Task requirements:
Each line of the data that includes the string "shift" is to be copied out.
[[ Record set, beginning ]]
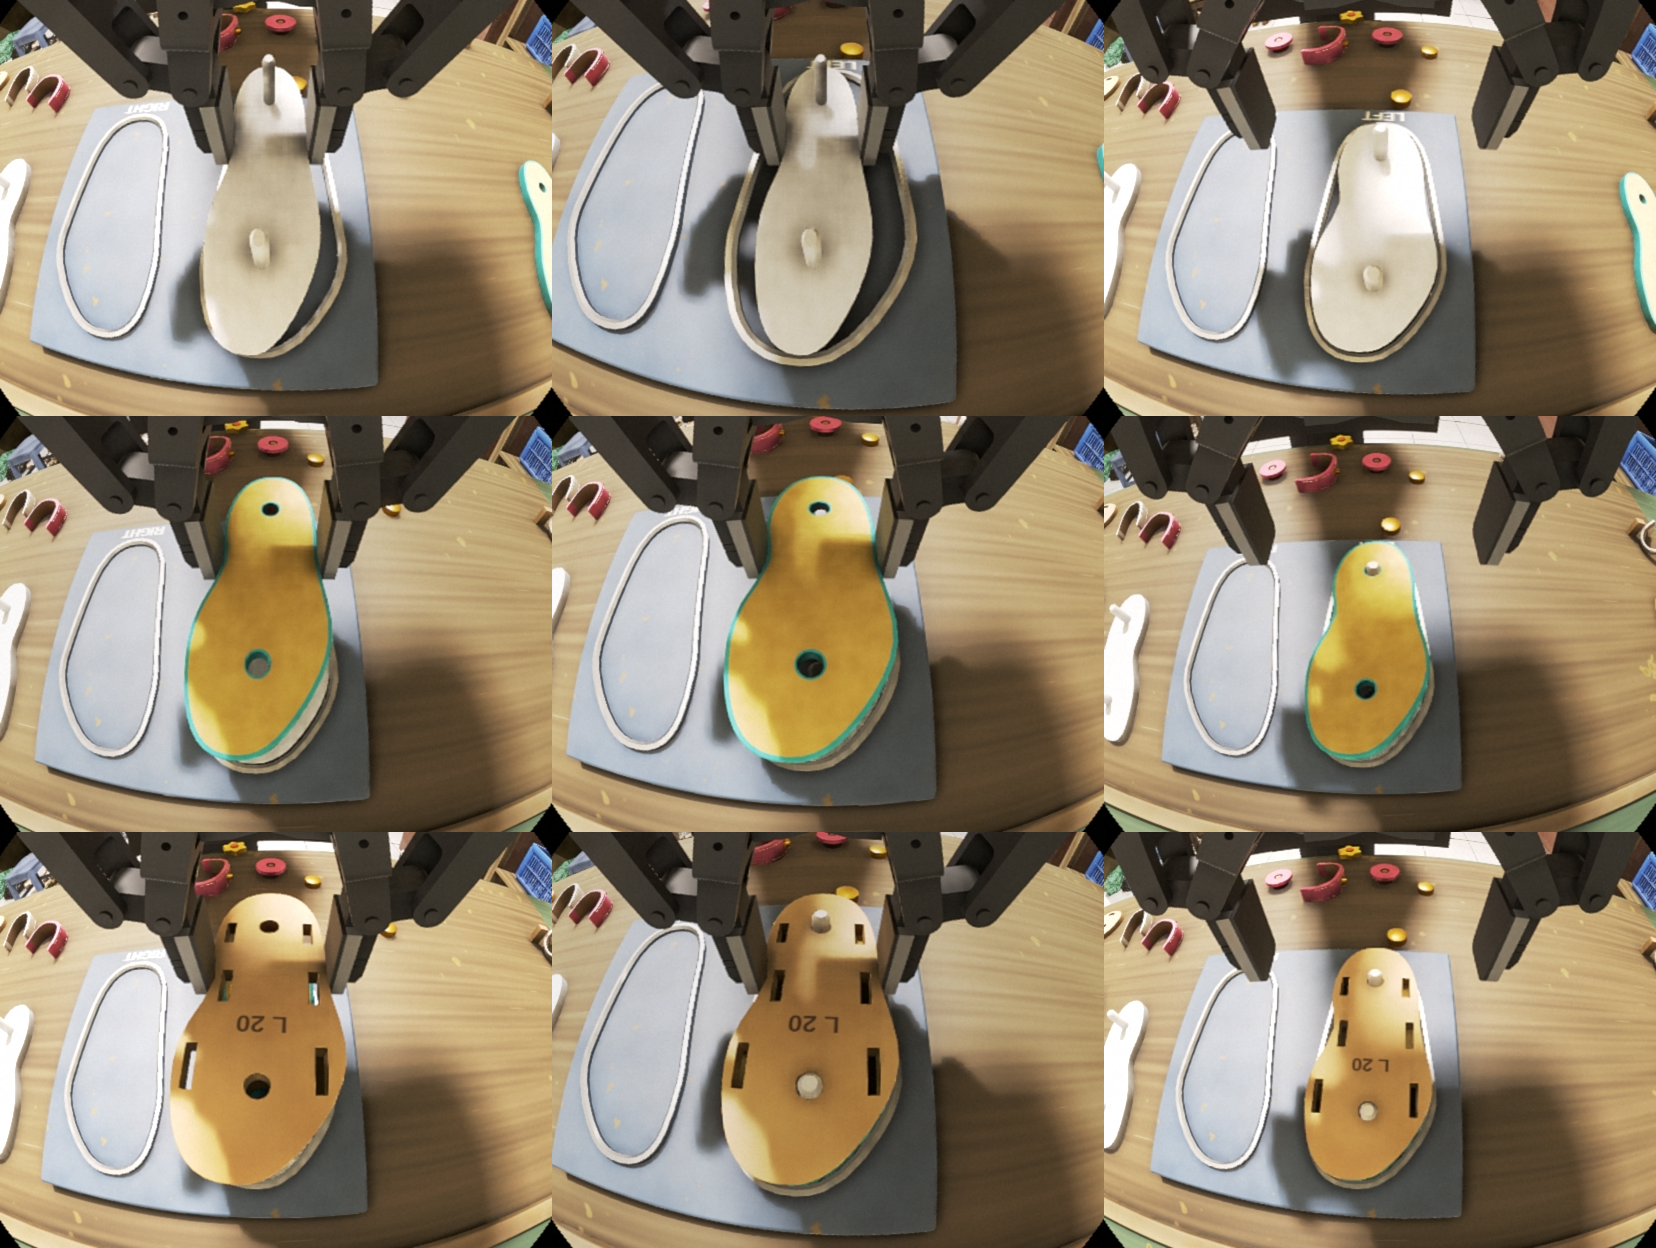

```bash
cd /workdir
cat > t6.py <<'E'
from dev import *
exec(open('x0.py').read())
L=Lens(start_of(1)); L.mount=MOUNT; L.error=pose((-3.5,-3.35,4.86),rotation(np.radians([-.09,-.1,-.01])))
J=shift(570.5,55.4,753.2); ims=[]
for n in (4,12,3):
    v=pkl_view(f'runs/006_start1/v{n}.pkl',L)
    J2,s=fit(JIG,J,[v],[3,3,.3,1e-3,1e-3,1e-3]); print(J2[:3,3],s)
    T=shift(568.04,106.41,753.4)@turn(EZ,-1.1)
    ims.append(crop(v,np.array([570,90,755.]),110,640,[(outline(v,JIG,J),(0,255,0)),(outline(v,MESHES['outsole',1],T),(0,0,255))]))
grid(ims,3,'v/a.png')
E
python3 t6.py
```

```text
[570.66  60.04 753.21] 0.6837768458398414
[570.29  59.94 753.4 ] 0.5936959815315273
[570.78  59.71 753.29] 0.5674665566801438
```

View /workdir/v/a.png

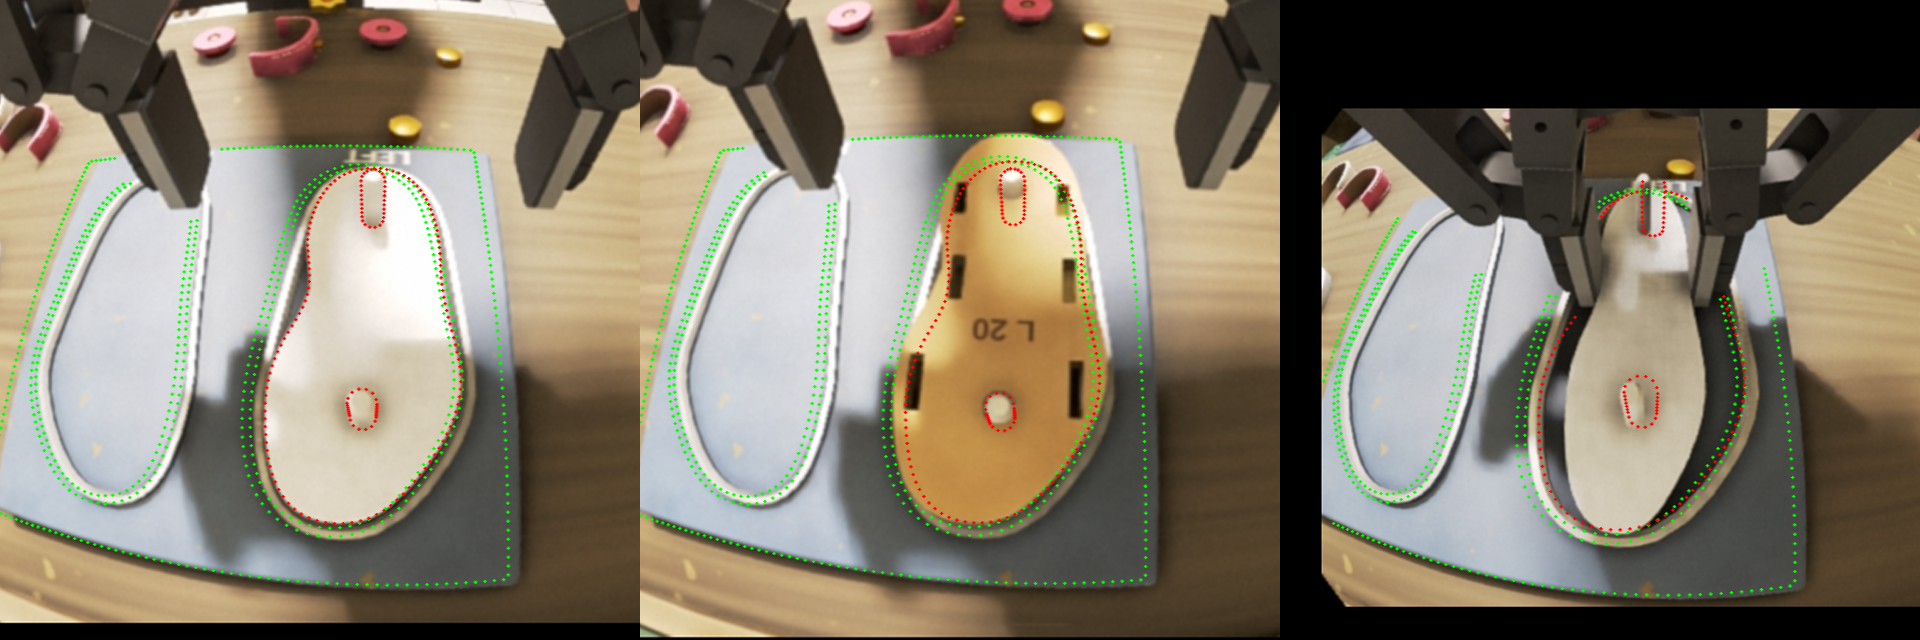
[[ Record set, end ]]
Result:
J=shift(570.5,55.4,753.2); ims=[]
    T=shift(568.04,106.41,753.4)@turn(EZ,-1.1)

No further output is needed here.